Will add to the Nebula Recommended Reading list when I get the chance.

Was this review helpful?

This was everything that I wanted from the scifi genre and was really enjoying the concept of this. The plot had that element that I was looking for and enjoyed how good everything was in this. The characters were everything that I was looking for and enjoyed going on this journey with them. Lincoln Michel has a strong writing style and was glad I got to read this.

Was this review helpful?

When you read *Metallic Realms* by Lincoln Michel, you experience multiple stories in one. The premise follows our narrator, who chronicles the writings and inner workings of a collective made up of his roommates and their friends.

As a result, readers are treated to episodic sci-fi adventures while also gaining insight into the lives and inspirations of the writers. These authors are struggling 30-somethings living in NYC. Michael, the narrator, is somewhat of an outsider, looking in on their world. While he may provide reliable accounts of the sci-fi stories, he lacks self-awareness and serves as an unreliable narrator when it comes to the behind-the-scenes/interpersonal aspects.

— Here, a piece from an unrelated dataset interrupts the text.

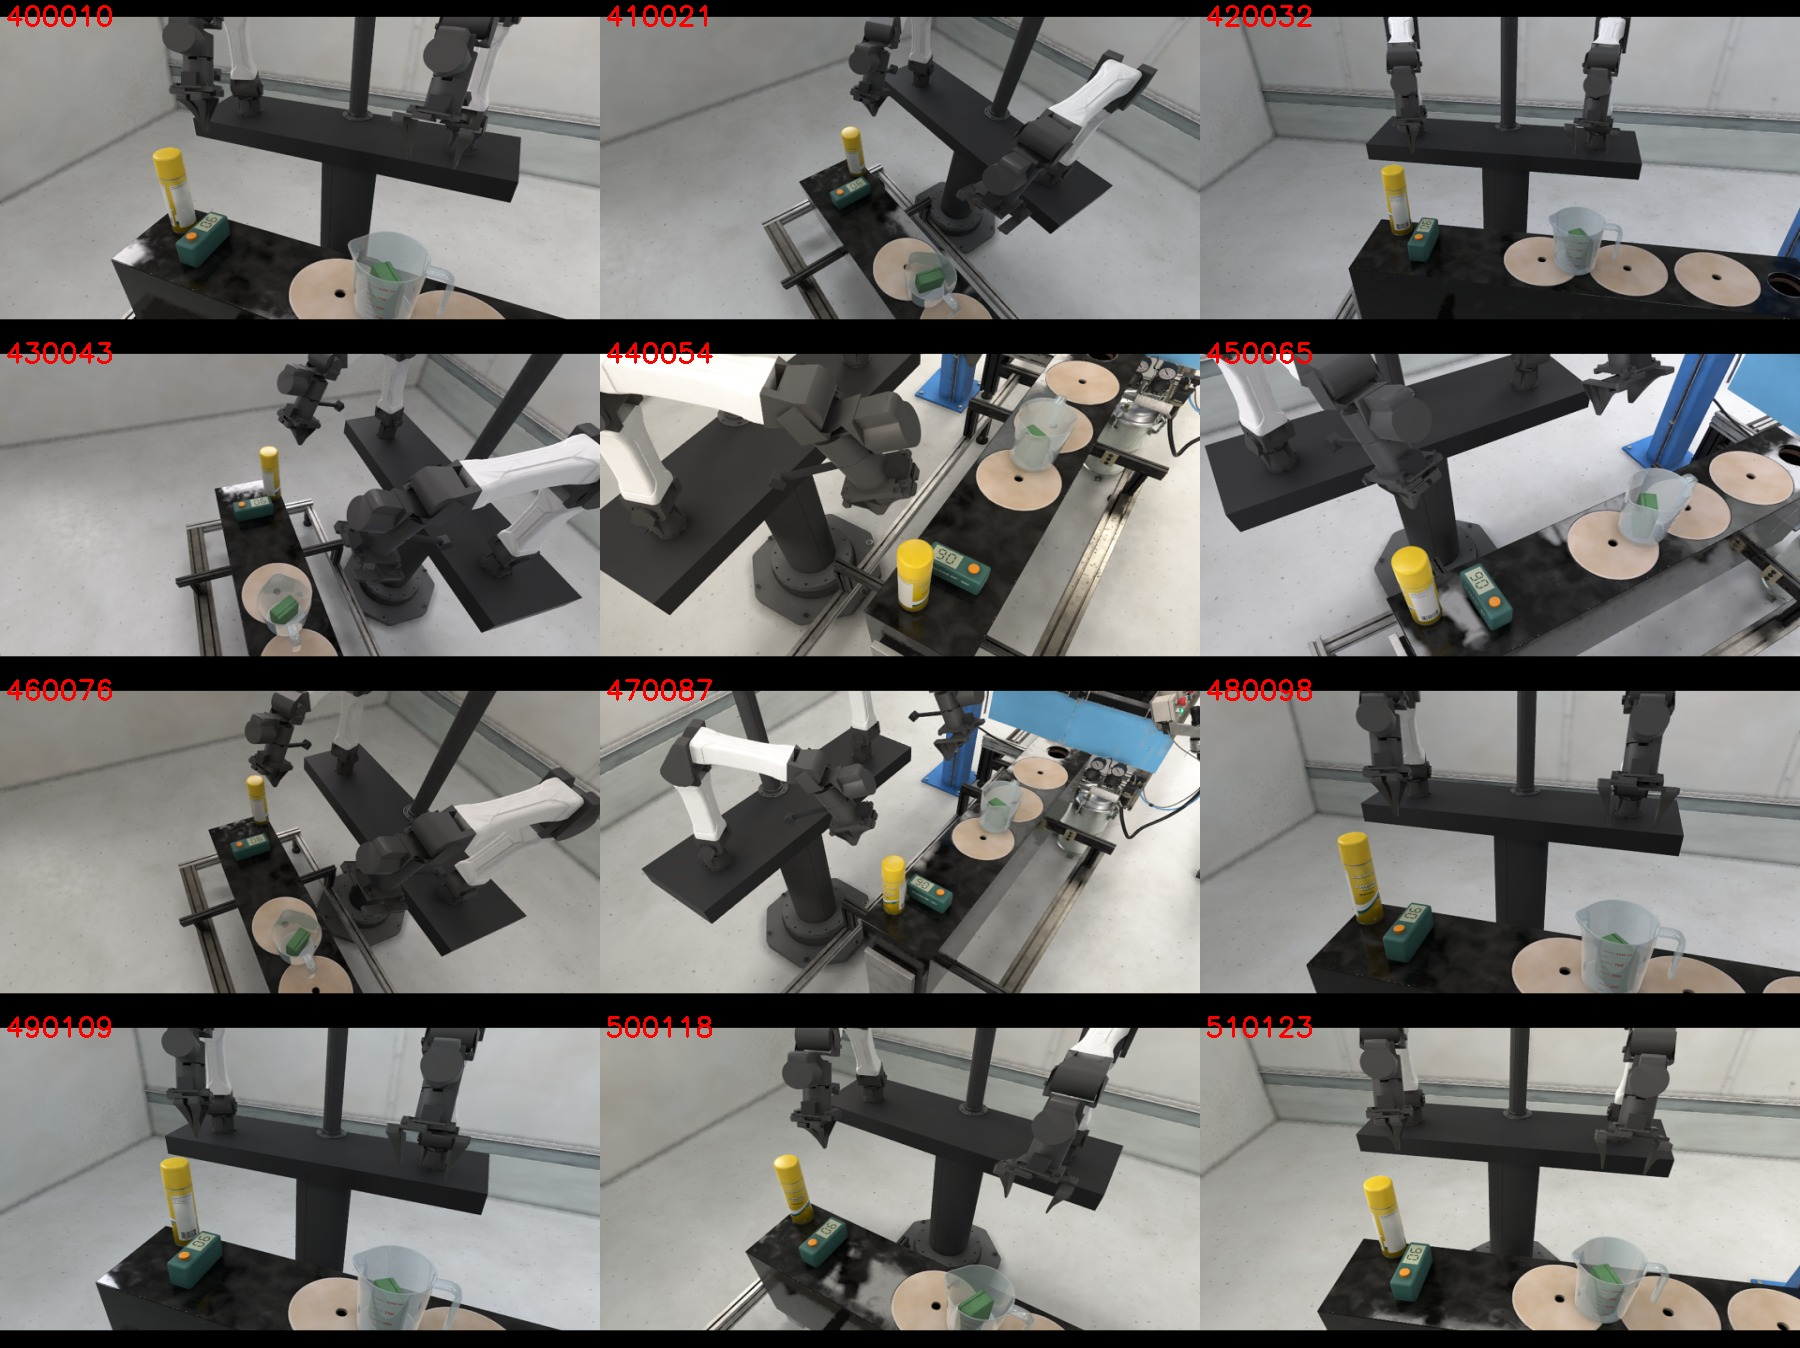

I love the back-and-forth dynamic in this book. It gives me obsessive fan/ *Misery* vibes combined with the unreliable narration and justifications found in *Yellowface*. I was hooked right from the introduction and highly recommend this unique, genre-defying read.

Thank you to NetGalley and Atria Books for this unbelievable ARC.

Was this review helpful?

Thank you NetGalley and Atria Books for this eARC in exchange for an honest review!

I have only read one Vladimir Nabokov novel and that is Pale Fire. I enjoyed it and its layers upon layers of unreliability quite a lot when I read it in my senior year of high school, but I don't think I quite got it. Metallic Realms is like if you took the idea of Pale Fire and got rid of some of the layers and made it about unsuccessful writers in Brooklyn who write sci-fi together.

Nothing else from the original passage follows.